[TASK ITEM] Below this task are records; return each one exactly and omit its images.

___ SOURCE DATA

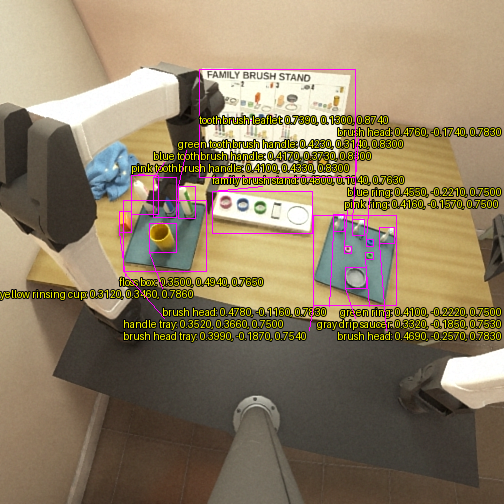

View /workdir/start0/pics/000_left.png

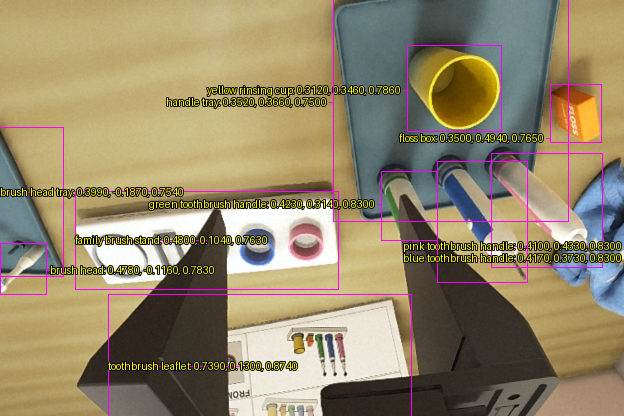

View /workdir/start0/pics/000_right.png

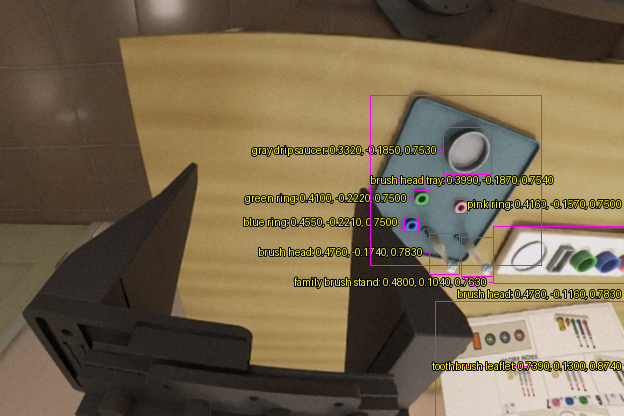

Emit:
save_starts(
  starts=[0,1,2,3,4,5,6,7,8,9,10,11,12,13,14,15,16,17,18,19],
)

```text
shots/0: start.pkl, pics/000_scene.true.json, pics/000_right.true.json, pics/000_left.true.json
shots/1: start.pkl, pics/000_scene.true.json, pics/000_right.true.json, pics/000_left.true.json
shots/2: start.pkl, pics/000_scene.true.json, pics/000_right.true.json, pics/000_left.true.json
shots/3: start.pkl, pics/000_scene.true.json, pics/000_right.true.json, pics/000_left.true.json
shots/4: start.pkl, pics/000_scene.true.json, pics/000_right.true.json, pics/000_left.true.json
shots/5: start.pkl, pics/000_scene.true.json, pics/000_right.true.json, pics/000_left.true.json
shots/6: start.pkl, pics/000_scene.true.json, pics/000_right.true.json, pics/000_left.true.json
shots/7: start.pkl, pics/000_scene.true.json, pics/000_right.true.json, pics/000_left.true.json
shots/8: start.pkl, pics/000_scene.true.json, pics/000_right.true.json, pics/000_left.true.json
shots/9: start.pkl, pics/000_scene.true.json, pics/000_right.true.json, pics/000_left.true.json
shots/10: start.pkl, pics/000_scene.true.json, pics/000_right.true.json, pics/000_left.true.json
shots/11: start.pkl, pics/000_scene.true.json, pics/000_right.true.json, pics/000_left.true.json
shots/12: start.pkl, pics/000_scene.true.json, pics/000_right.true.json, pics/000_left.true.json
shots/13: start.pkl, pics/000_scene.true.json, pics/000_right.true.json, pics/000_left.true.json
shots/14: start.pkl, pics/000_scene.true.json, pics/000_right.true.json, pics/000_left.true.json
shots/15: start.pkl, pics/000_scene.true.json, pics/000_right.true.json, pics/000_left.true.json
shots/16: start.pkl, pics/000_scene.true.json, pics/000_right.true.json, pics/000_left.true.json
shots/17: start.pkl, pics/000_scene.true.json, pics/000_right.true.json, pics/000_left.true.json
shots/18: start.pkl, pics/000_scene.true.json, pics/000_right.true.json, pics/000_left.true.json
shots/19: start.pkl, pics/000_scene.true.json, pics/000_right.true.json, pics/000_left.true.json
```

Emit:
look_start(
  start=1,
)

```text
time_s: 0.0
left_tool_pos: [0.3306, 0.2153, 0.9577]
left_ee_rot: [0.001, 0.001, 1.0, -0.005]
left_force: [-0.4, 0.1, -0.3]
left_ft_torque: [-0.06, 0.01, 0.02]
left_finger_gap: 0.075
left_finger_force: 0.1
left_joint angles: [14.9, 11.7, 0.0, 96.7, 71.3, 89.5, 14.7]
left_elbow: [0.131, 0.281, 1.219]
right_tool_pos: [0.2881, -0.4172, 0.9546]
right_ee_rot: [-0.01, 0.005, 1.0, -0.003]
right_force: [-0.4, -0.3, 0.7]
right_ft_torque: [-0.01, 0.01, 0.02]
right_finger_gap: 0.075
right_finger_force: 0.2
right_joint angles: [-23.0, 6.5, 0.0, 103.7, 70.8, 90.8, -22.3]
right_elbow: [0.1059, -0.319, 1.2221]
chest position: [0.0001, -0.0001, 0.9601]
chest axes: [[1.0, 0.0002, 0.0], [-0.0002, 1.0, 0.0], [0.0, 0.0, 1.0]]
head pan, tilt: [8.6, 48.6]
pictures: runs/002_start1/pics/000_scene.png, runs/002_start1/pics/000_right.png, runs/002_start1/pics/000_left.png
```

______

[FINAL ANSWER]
View /workdir/start0/pics/000_left.png


View /workdir/start0/pics/000_right.png


Emit:
save_starts(
  starts=[0,1,2,3,4,5,6,7,8,9,10,11,12,13,14,15,16,17,18,19],
)

```text
shots/0: start.pkl, pics/000_scene.true.json, pics/000_right.true.json, pics/000_left.true.json
shots/1: start.pkl, pics/000_scene.true.json, pics/000_right.true.json, pics/000_left.true.json
shots/2: start.pkl, pics/000_scene.true.json, pics/000_right.true.json, pics/000_left.true.json
shots/3: start.pkl, pics/000_scene.true.json, pics/000_right.true.json, pics/000_left.true.json
shots/4: start.pkl, pics/000_scene.true.json, pics/000_right.true.json, pics/000_left.true.json
shots/5: start.pkl, pics/000_scene.true.json, pics/000_right.true.json, pics/000_left.true.json
shots/6: start.pkl, pics/000_scene.true.json, pics/000_right.true.json, pics/000_left.true.json
shots/7: start.pkl, pics/000_scene.true.json, pics/000_right.true.json, pics/000_left.true.json
shots/8: start.pkl, pics/000_scene.true.json, pics/000_right.true.json, pics/000_left.true.json
shots/9: start.pkl, pics/000_scene.true.json, pics/000_right.true.json, pics/000_left.true.json
shots/10: start.pkl, pics/000_scene.true.json, pics/000_right.true.json, pics/000_left.true.json
shots/11: start.pkl, pics/000_scene.true.json, pics/000_right.true.json, pics/000_left.true.json
shots/12: start.pkl, pics/000_scene.true.json, pics/000_right.true.json, pics/000_left.true.json
shots/13: start.pkl, pics/000_scene.true.json, pics/000_right.true.json, pics/000_left.true.json
shots/14: start.pkl, pics/000_scene.true.json, pics/000_right.true.json, pics/000_left.true.json
shots/15: start.pkl, pics/000_scene.true.json, pics/000_right.true.json, pics/000_left.true.json
shots/16: start.pkl, pics/000_scene.true.json, pics/000_right.true.json, pics/000_left.true.json
shots/17: start.pkl, pics/000_scene.true.json, pics/000_right.true.json, pics/000_left.true.json
shots/18: start.pkl, pics/000_scene.true.json, pics/000_right.true.json, pics/000_left.true.json
shots/19: start.pkl, pics/000_scene.true.json, pics/000_right.true.json, pics/000_left.true.json
```

Emit:
look_start(
  start=1,
)

```text
time_s: 0.0
left_tool_pos: [0.3306, 0.2153, 0.9577]
left_ee_rot: [0.001, 0.001, 1.0, -0.005]
left_force: [-0.4, 0.1, -0.3]
left_ft_torque: [-0.06, 0.01, 0.02]
left_finger_gap: 0.075
left_finger_force: 0.1
left_joint angles: [14.9, 11.7, 0.0, 96.7, 71.3, 89.5, 14.7]
left_elbow: [0.131, 0.281, 1.219]
right_tool_pos: [0.2881, -0.4172, 0.9546]
right_ee_rot: [-0.01, 0.005, 1.0, -0.003]
right_force: [-0.4, -0.3, 0.7]
right_ft_torque: [-0.01, 0.01, 0.02]
right_finger_gap: 0.075
right_finger_force: 0.2
right_joint angles: [-23.0, 6.5, 0.0, 103.7, 70.8, 90.8, -22.3]
right_elbow: [0.1059, -0.319, 1.2221]
chest position: [0.0001, -0.0001, 0.9601]
chest axes: [[1.0, 0.0002, 0.0], [-0.0002, 1.0, 0.0], [0.0, 0.0, 1.0]]
head pan, tilt: [8.6, 48.6]
pictures: runs/002_start1/pics/000_scene.png, runs/002_start1/pics/000_right.png, runs/002_start1/pics/000_left.png
```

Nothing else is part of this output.